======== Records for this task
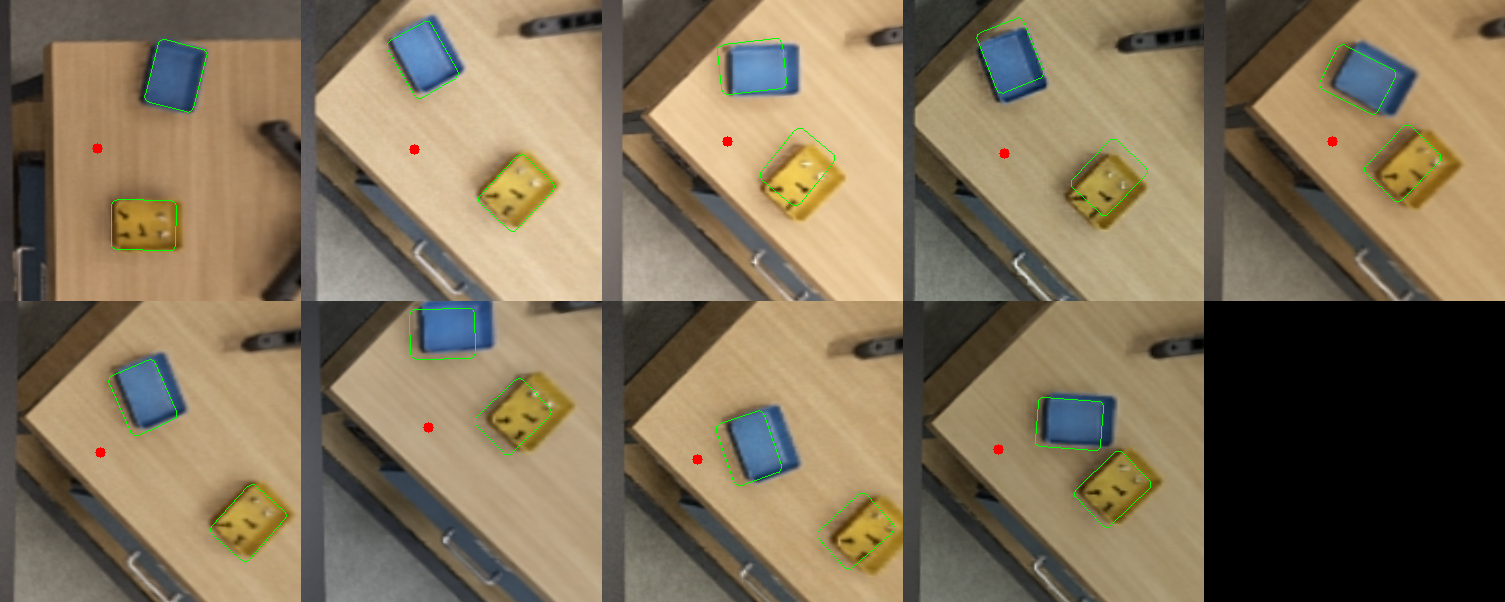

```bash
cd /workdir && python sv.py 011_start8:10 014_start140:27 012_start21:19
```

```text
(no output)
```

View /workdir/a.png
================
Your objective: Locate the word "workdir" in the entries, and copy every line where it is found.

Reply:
cd /workdir && python sv.py 011_start8:10 014_start140:27 012_start21:19
View /workdir/a.png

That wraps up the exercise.